La fin de l'omerta
DÉBAT. Provocante, Jacqueline de Quattro veut que le Parti libéral-radical lance une initiative populaire sur l’adhésion de la Suisse à l’Union européenne.
Pour renouveler le Parti libéral-radical, Fulvio Pelli a misé depuis quatre ans sur les femmes et les jeunes. S’en mord-il désormais les doigts? Alors que la direction du parti récuse violemment toute discussion sur l’adhésion de la Suisse à l’Union européenne, jugeant plus opportun de signer des accords de libre-échange avec l’Inde et la Chine, la section des jeunes libéraux-radicaux des hautes écoles a organisé samedi dernier à Lausanne un débat sur «l’avenir européen de la Suisse».
Un boulevard politique. Pire, la conseillère d’Etat vaudoise Jacqueline de Quattro, par ailleurs présidente des femmes libéralesradicales, a clairement souhaité que le PLR lance une initiative populaire demandant l’adhésion. Quant au conseiller d’Etat genevois François Longchamp, il a estimé que la reprise du débat sur l’adhésion représentait «politiquement un boulevard pour le PLR entre le Parti socialiste qui a quitté le terrain européen et l’UDC» que toute perspective de rapprochement avec l’UE révulse.
Autre élu PLR invité par les jeunes, le Valaisan Claude Roch a pour sa part plaidé le passage par un accord-cadre (coiffant les 130 accords bilatéraux) pour préparer à plus long terme, «faire mûrir» le débat sur l’adhésion. Quatrième conseiller d’Etat sollicité pour cette matinée d’information, le Vaudois Philippe Leuba, plus dubitatif sur l’option de l’adhésion, a jugé que la discussion ne devait pas être repoussée audelà de 2011, année des élections fédérales, «pour de pures raisons électoralistes, par peur de perdre des voix».
La direction du PLR n’a pris connaissance des propos tenus par ses élus que par la presse. «Que les jeunes organisent un débat européen, c’est tout à leur honneur et c’est leur rôle, explique Damien Cottier, porte-parole du PLR. Mais il n’est pas question de lancer un débat national sur l’adhésion avant 2011. Le PLR soutient la poursuite de la voie bilatérale.

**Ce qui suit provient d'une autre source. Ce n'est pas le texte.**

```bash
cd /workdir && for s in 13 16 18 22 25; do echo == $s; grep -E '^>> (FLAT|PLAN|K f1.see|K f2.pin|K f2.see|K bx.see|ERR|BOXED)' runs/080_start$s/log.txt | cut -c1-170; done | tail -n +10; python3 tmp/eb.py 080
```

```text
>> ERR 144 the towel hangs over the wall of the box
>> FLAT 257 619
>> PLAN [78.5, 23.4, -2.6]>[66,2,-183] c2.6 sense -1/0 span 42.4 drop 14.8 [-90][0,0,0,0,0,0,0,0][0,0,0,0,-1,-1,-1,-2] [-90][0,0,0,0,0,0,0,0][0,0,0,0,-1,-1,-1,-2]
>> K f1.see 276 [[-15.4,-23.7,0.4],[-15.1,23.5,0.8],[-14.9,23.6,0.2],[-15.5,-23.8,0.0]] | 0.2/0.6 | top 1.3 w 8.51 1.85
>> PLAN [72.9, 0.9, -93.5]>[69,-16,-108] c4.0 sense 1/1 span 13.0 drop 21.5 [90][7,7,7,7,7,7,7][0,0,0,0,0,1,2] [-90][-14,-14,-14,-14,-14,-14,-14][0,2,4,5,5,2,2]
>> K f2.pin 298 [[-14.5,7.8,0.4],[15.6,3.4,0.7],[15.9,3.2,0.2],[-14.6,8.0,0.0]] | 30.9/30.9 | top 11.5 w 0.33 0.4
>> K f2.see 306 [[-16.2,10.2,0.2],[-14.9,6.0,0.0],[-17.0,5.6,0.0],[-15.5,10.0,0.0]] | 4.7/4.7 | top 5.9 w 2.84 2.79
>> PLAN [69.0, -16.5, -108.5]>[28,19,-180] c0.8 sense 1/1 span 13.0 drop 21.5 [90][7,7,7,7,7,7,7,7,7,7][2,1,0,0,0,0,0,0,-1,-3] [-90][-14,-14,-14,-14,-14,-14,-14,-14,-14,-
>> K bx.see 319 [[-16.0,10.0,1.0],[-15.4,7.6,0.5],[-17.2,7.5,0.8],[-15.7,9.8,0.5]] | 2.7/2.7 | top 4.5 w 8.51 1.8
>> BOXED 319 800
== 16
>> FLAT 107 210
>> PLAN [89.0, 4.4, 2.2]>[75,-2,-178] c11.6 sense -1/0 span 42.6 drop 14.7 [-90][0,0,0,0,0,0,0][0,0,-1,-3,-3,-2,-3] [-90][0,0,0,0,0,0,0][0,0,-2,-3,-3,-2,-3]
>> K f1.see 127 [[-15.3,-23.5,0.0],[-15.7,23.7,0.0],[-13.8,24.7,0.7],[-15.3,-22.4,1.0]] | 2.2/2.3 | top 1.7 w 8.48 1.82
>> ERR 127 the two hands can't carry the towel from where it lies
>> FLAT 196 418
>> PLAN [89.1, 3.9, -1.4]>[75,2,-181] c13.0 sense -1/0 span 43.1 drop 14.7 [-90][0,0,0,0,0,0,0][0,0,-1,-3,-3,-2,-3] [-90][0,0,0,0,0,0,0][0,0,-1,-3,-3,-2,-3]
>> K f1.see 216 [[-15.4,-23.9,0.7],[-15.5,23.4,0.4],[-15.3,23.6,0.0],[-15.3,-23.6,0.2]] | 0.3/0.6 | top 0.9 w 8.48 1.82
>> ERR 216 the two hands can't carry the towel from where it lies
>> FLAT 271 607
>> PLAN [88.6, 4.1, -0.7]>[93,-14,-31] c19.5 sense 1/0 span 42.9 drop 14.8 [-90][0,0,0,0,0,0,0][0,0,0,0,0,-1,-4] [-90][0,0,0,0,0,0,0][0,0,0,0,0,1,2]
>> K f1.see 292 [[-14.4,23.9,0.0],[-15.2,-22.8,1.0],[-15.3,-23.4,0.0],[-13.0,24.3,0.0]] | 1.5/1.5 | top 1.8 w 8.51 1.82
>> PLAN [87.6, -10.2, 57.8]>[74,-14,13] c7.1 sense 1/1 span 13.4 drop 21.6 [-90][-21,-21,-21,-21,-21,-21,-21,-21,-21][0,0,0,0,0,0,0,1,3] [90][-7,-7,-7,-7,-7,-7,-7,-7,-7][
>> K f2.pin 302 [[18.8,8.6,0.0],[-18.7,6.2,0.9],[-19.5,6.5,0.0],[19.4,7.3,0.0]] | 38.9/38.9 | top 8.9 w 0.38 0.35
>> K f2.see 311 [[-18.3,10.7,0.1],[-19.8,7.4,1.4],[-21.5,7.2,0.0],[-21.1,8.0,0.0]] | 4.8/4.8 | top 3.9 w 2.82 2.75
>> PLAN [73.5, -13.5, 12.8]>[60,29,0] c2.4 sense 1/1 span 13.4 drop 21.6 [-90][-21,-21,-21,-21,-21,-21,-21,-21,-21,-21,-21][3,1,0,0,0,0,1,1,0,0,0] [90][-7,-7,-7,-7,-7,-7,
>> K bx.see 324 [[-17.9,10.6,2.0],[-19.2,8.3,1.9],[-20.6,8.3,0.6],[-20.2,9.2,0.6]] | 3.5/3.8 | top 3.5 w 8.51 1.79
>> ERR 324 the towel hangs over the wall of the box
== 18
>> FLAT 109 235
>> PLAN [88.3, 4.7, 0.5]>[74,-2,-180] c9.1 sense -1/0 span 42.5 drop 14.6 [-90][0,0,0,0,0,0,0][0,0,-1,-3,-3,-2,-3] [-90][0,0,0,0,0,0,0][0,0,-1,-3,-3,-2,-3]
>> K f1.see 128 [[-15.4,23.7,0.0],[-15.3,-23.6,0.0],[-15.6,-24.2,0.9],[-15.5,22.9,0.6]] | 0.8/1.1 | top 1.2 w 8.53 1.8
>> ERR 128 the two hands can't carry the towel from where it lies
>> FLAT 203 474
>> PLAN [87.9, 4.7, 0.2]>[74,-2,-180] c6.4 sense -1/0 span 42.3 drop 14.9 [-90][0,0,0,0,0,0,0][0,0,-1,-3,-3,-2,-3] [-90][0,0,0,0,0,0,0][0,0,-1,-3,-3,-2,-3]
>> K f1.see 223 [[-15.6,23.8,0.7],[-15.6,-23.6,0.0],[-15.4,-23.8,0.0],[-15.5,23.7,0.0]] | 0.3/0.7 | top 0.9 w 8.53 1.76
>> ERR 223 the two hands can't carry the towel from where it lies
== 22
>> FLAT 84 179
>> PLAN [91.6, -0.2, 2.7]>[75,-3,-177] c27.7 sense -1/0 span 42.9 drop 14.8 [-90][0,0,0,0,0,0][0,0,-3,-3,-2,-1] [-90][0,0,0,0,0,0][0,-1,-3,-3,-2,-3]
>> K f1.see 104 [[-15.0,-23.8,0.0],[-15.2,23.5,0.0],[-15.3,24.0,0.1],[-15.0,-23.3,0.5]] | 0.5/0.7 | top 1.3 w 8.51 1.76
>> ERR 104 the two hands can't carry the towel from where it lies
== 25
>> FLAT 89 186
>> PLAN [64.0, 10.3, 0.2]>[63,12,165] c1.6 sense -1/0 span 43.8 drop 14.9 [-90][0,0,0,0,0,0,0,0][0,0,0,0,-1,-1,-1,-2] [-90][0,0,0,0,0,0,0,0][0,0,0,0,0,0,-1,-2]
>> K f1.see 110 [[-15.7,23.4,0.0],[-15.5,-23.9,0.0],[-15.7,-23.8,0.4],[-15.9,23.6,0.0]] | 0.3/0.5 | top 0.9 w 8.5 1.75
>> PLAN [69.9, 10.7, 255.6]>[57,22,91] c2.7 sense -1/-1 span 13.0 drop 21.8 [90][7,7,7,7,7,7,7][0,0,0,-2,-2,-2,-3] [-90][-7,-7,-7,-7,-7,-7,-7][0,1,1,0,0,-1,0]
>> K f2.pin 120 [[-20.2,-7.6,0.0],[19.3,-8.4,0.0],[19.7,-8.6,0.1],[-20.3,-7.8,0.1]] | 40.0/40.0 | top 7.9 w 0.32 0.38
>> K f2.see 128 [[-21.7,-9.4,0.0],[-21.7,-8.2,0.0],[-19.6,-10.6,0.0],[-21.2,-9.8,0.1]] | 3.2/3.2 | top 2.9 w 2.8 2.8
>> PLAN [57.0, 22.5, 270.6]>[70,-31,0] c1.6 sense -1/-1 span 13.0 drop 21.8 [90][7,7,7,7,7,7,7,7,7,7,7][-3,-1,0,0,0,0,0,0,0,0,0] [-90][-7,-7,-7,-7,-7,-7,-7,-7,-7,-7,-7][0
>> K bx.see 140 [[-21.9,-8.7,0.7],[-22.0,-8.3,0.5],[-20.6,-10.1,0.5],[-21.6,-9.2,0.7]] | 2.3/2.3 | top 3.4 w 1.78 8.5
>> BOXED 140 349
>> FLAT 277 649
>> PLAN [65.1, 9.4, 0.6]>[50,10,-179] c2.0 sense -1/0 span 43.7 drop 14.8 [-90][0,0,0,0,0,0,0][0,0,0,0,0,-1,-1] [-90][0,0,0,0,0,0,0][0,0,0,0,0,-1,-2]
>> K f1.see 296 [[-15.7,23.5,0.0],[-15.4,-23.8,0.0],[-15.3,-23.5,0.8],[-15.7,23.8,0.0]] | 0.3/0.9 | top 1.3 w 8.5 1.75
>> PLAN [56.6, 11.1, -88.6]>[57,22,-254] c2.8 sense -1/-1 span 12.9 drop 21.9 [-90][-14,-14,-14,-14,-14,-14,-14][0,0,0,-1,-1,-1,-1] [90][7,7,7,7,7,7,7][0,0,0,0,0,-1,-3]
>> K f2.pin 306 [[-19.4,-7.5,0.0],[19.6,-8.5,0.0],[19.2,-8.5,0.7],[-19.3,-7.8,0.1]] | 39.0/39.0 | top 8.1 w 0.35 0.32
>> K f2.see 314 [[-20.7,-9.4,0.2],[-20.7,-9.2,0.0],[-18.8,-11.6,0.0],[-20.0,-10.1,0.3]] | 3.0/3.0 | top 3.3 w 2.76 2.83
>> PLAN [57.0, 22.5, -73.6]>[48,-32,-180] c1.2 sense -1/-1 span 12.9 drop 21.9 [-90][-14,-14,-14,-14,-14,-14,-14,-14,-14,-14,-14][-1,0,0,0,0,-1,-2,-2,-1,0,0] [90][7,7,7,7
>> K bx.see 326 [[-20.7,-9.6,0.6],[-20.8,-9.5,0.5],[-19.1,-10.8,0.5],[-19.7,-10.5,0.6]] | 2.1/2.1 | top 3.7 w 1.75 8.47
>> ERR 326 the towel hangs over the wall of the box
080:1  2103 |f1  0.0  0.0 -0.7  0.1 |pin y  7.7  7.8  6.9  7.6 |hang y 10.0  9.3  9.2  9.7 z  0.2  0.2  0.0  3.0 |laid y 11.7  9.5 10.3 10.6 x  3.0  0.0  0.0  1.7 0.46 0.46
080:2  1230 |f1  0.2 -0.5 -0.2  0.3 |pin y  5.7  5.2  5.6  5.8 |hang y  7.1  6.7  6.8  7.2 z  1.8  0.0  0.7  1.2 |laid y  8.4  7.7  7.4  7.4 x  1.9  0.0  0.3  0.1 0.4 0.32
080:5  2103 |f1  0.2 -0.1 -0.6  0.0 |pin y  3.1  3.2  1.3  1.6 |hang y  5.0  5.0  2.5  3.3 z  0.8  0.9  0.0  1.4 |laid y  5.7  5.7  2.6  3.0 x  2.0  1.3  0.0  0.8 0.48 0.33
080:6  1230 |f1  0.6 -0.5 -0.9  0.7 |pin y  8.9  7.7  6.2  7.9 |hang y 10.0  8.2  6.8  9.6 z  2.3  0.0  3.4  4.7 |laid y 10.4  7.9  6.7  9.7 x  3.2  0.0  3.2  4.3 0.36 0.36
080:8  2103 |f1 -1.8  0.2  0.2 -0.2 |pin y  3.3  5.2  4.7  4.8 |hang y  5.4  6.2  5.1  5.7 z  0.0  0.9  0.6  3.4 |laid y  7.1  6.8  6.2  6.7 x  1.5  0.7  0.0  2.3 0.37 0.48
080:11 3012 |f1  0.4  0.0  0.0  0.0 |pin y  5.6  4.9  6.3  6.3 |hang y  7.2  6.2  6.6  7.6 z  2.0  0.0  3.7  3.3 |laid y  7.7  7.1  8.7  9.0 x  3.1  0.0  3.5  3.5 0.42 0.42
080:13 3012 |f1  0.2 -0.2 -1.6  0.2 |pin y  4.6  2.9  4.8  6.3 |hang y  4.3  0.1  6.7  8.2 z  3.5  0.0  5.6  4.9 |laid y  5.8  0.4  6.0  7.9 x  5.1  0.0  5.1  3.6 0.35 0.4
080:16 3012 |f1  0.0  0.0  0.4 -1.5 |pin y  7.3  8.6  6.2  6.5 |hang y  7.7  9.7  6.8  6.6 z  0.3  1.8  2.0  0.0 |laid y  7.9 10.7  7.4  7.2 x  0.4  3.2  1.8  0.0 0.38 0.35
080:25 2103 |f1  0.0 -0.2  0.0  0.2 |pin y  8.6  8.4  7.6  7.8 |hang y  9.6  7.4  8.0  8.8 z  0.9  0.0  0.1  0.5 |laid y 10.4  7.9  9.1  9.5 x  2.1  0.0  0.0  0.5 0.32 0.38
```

Mme de Quattro est membre du comité exécutif, si elle veut mettre une proposition à l’agenda, elle peut le faire.»
Un nouveau 13 mars. Comme l’a souligné dans son introduction l’un des organisateurs de la manifestation, le Valaisan Philippe Nantermod, il s’agit de mettre fin à «l’omertà» qui entoure tout débat sur l’adhésion depuis plus d’une décennie. Mais les conseillers d’Etat libéraux-radicaux n’ignorent pas les difficultés. Ils réclament surtout de leur parti «une nouvelle analyse»: la voie bilatérale se révèle de plus en plus «étroite», trop «statique» par rapport à une législation européenne toujours en train d’évoluer. Ils ne doutent pas que les milieux économiques eux aussi procèdent bientôt à un nouvel examen, notamment si l’accès aux marchés de certains produits n’est plus assuré.
«Il est temps de secouer le landerneau, a conclu Mme de Quattro, une initative doit être l’expression d’une volonté populaire. Il ne s’agit pas de lancer une idée le lundi dans la presse pour qu’elle soit tuée le mardi.» Mais bien plutôt d’instruire le dossier de l’adhésion, afin d’éviter de devoir négocier ou céder dans la panique comme ce fut le cas pour le secret bancaire le 13 mars dernier.